Recommendations were hardly necessary. Carnarvon and Burlington were acquainted, and the Earl was on good terms with Arbuthnot, Swift and Pope. The pomp and grandeur of Cannons was the subject of continual comment by these and other writers, but Carnarvon was obviously pleased with his achievements. A fine new chapel was being built, with a ceiling by the Trevisan artist Antonio Bellucci and specially designed windows, though until it was finished services took place in the nearby parish church of St Lawrence, Whitchurch, and it was for this that Handel now furnished eleven new anthems. Writing to Arbuthnot, Carnarvon, delighted with the result, says: ‘Mr Handle has made me two new Anthems very noble ones & most think they far exceed the two first. He is at work for 2 more & some Overtures to be plaied before the first lesson.
You had as good take Cannons in your way to London.'
What used to be called the Chandos anthems have recently been rechristened the Cannons anthems, since Carnarvon did not acquire his dukedom until two years after they were composed. Set mainly to psalm texts, their music, consolidating on the experience acquired while Handel was writing his earlier English canticles, is an effective mixture of original work with recycled material from the
Utrecht Te Deum and Jubilate
and the
Caroline Te Deum
. He seems to have written them in pairs, a newly composed anthem alongside one using already existing music. Since the choir at St Lawrence's was considerably smaller than that of the Chapel Royal, Handel placed more emphasis on solo episodes, with the various choruses as vocal ensembles, accompanied by a small band with perhaps one player per part. Because Carnarvon is said to have disliked the alto voice, solos are awarded only to treble, tenor and bass.

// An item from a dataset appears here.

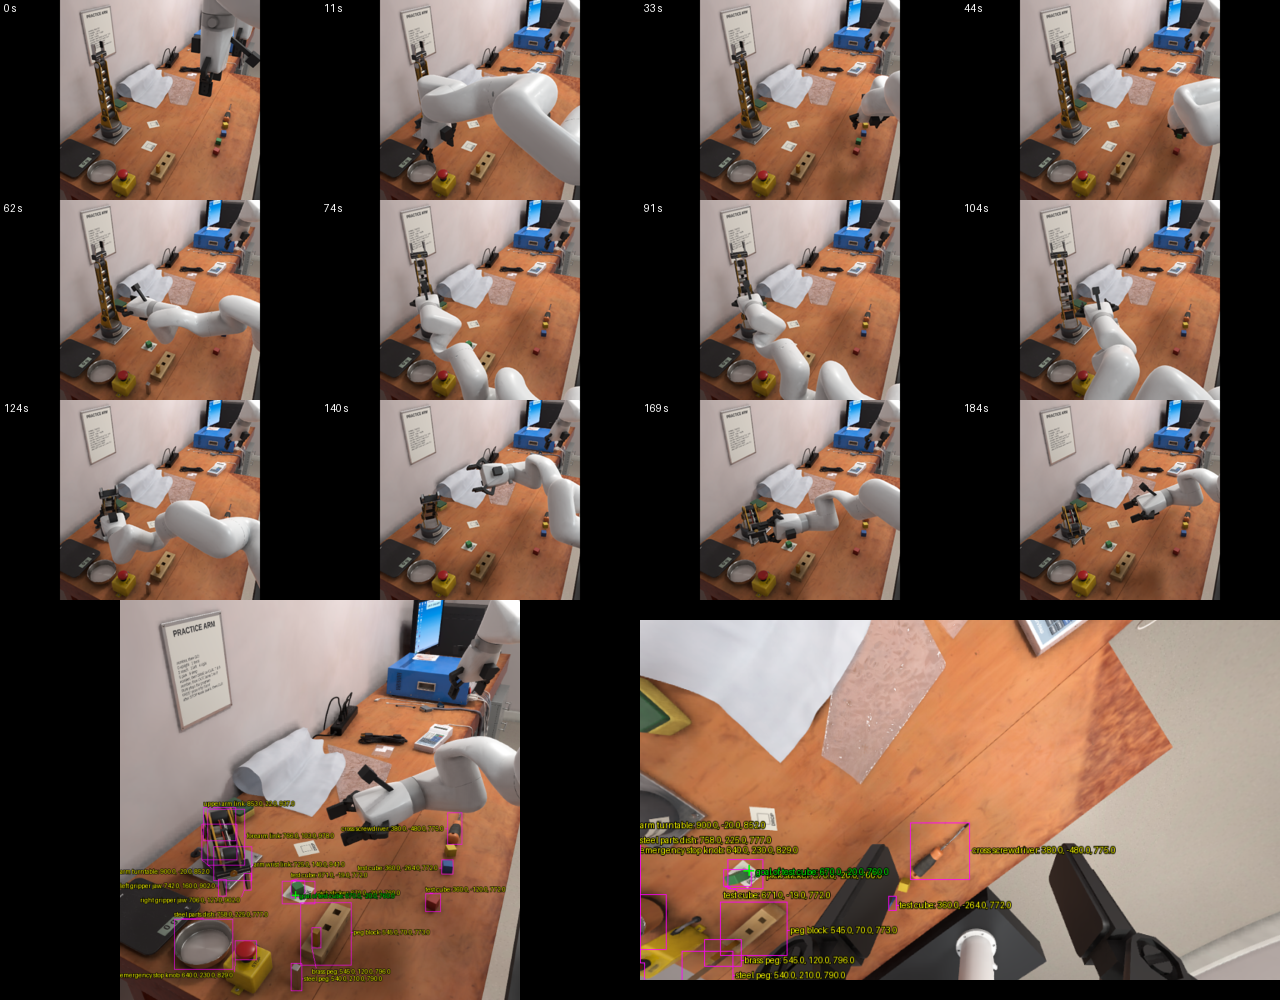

Throughout the anthems the choral writing displays an imaginative resourcefulness and the exhilarating rhythmic pulse of the opening numbers of ‘Let God arise' or ‘O praise the Lord with one consent', with its chorale-like use of Croft's ‘St Anne' tune, is totally infectious. In the solo items a much quieter, more restrained hand is at work, and though at times a hint of embarrassed self-consciousness sets in, almost as if religious decorum is getting the better of the composer, these movements in general form apt islands of introspection within each work.